2021 Nobel Prize in Physics(2)
Reason for Award
for the discovery of the interplay of disorder and fluctuations in physical systems from atomic to planetary scales
Laureates
Italy
Explanation
Mr. Parisi studied things that look messy but still act together. A pile of sand keeps its shape even though each grain is loose, and a flock of birds changes form in the sky while staying together. Parisi looked at tiny magnets called a spin glass and found hidden rules that guide their motion. His discovery shows we can understand order inside apparent chaos.
Related Keywords
spin glass
A spin glass is a metallic alloy with dilute magnetic impurities where the sign of interactions between neighboring spins is random, causing the magnetization to freeze in a disordered arrangement. Frustration leads to a multitude of quasi-stable states. As temperature decreases, dynamics slow dramatically, exhibiting glass-like aging. Spin glasses serve as prototype systems in disordered statistical mechanics, spawning concepts such as replica symmetry breaking. Applications range from memory devices to generating hard instances for optimization algorithms.
frustration
Frustration occurs when competing interactions cannot be simultaneously satisfied, creating conflicting demands on the system’s energy minimization. Antiferromagnetism on a triangular lattice and spin glasses illustrate this. Frustration generates a rugged energy landscape with many local minima, leading to slow relaxation, hysteresis, and chaotic sensitivity. Parisi’s theory mathematically exposed the hierarchical order hidden within frustrated systems.
replica symmetry breaking
Replica symmetry breaking (RSB) is the phenomenon where, in the free-energy solution of n replicated disordered systems, the originally equivalent replicas develop hierarchical heterogeneity in the order parameter. In the Sherrington–Kirkpatrick model, Parisi’s RSB solution restored physical entropy.

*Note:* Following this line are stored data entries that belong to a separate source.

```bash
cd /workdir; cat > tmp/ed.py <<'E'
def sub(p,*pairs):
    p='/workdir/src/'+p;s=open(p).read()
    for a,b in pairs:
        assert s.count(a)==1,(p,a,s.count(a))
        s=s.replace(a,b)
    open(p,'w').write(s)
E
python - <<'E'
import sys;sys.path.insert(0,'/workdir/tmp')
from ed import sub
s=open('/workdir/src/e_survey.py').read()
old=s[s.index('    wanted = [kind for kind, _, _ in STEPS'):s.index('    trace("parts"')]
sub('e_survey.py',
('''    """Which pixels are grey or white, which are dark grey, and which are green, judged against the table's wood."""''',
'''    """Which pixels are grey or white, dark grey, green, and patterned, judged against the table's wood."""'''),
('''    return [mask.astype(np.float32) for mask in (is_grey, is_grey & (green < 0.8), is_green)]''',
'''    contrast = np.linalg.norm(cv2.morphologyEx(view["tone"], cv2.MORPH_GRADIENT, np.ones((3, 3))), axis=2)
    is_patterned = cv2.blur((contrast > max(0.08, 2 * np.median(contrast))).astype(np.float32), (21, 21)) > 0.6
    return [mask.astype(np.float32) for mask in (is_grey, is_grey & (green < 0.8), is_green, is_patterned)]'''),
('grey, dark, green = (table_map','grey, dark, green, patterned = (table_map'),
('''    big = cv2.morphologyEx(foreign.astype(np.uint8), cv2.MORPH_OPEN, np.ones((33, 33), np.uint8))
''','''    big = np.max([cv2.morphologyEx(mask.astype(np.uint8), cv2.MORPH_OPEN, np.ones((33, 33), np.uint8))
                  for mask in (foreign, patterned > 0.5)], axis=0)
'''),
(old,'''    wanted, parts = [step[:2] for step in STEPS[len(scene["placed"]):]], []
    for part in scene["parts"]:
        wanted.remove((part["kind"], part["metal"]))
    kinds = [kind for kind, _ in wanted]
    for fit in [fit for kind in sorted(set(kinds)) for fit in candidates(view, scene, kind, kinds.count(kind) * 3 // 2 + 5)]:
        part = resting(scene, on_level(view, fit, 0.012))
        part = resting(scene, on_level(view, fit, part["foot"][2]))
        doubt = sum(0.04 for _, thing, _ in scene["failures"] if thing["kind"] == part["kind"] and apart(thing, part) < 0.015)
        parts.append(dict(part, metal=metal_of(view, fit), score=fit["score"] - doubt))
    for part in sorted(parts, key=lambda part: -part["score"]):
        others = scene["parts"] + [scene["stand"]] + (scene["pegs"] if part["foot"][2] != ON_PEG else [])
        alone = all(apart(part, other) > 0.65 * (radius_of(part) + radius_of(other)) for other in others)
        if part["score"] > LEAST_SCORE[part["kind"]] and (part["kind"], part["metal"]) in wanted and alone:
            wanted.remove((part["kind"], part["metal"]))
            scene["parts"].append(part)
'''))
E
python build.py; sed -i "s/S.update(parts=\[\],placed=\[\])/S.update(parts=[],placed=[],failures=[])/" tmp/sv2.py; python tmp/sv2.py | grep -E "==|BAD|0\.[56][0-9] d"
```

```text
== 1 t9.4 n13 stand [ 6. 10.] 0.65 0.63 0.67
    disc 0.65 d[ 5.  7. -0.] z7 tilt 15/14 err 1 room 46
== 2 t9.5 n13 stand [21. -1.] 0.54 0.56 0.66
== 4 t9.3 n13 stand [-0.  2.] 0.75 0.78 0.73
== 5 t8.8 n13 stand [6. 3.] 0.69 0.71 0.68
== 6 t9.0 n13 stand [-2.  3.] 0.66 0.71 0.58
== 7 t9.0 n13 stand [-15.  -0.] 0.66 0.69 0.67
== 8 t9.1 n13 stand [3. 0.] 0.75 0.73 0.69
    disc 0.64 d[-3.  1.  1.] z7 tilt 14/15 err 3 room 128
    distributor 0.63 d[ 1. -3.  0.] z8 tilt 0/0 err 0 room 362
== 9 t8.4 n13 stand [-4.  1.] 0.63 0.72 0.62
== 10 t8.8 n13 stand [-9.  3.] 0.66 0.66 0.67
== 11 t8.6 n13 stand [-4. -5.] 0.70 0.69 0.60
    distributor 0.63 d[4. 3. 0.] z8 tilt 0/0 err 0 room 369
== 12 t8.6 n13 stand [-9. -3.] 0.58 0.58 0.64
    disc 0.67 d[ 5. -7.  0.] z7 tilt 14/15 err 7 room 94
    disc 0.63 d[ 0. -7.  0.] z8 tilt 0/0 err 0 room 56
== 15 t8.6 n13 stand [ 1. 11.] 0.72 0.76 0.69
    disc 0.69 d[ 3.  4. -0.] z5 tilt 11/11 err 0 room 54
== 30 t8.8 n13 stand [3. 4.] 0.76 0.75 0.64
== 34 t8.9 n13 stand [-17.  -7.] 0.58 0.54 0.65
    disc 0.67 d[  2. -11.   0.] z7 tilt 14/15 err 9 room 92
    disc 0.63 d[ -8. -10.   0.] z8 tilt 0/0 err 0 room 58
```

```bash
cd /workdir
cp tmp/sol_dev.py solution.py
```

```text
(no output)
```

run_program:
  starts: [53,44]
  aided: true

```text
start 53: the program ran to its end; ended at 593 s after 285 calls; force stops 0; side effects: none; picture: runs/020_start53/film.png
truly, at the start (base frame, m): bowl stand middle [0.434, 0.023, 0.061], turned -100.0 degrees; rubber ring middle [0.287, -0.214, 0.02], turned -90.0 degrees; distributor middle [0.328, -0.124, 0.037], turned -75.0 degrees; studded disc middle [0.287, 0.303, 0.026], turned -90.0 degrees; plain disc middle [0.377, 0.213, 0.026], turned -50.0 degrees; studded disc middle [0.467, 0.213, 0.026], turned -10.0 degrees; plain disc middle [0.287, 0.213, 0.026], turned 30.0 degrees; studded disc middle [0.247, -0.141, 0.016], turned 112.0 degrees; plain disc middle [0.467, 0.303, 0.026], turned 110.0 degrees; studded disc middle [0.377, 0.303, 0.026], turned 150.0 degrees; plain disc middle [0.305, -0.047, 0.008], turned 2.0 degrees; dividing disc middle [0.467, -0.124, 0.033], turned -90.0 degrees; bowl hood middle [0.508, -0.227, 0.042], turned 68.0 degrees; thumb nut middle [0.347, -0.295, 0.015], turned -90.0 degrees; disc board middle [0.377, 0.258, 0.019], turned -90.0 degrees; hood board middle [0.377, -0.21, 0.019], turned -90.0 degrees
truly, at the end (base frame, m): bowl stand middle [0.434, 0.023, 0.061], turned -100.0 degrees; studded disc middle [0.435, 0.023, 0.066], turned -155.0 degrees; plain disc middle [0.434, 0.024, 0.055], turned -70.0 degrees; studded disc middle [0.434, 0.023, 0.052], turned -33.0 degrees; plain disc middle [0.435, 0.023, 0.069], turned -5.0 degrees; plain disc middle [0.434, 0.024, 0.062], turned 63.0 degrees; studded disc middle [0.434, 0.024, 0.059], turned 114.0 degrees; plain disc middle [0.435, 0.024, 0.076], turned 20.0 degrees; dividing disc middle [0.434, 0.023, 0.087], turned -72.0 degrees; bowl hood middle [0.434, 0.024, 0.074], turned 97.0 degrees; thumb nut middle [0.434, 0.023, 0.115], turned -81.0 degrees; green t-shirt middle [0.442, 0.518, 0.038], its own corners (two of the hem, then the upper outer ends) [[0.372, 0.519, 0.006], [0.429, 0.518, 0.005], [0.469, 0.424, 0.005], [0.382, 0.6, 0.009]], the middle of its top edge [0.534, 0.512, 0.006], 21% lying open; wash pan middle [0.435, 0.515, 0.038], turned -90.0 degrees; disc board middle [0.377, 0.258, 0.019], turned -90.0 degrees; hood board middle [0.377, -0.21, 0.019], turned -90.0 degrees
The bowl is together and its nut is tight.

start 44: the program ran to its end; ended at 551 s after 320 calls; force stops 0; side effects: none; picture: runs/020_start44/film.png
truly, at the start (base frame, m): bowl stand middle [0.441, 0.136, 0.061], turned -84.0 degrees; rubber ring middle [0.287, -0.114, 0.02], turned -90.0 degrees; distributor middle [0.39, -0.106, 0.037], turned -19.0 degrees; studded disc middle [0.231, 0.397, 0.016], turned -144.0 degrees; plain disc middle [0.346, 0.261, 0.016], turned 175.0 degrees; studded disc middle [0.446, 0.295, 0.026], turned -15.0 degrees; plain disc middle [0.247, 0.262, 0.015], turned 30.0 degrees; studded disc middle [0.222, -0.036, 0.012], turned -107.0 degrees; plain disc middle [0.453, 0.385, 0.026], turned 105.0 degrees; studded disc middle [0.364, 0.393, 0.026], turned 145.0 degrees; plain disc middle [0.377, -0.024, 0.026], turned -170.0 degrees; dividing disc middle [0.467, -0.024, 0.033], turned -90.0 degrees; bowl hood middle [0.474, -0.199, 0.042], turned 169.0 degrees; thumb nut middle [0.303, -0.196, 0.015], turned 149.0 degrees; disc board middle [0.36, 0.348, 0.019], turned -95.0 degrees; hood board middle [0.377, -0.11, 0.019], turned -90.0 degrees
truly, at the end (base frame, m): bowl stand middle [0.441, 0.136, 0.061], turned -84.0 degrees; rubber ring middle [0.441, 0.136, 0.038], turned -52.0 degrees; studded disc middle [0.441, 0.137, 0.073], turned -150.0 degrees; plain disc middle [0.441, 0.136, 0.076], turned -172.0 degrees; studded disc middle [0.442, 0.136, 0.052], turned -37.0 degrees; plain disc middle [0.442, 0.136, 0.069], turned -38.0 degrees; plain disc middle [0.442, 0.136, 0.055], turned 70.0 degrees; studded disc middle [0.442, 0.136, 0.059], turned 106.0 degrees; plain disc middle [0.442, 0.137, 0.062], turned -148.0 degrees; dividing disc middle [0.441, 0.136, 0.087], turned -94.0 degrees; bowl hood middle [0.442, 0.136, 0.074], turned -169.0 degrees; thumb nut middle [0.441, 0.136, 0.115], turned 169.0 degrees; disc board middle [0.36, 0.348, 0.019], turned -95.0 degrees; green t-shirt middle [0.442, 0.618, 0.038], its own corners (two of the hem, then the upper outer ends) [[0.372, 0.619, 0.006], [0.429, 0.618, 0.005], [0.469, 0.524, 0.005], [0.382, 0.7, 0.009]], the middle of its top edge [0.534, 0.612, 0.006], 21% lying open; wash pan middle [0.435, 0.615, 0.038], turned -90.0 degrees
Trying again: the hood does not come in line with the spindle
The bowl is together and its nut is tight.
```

RSB quantifies multi-valley landscapes, computational complexity and algorithmic hardness, with applications to glass transitions and combinatorial optimization.
complex system
A complex system consists of many interacting parts whose collective behavior cannot be understood by simple summation. Examples include climate, economies, neural networks and animal swarms. Features such as nonlinearity, adaptation, hierarchical structure and feedback abound, often producing chaos or critical phenomena. Mathematical tools developed in spin-glass research provide powerful means to analyze phase transitions and pattern formation in complex systems.
energy landscape
An energy landscape maps every possible configuration of a system to a height equal to its energy. Valleys correspond to stable states, hills or saddles to transition states. In spin glasses and protein folding the landscape is rugged, causing the system to wander among many minima and relax slowly. Parisi’s RSB theory revealed that such landscapes possess self-similar hierarchical organization.
jamming transition
Jamming occurs when particles become so densely packed that motion freezes, as in sand piles, foams or emulsions. Parisi and colleagues, through p-spin analyses, showed that the low-temperature glass phase and high-density jamming point fall under a unified statistical description. Jamming brings about static rigidity along with critical scaling and is related to models of earthquakes and traffic flow.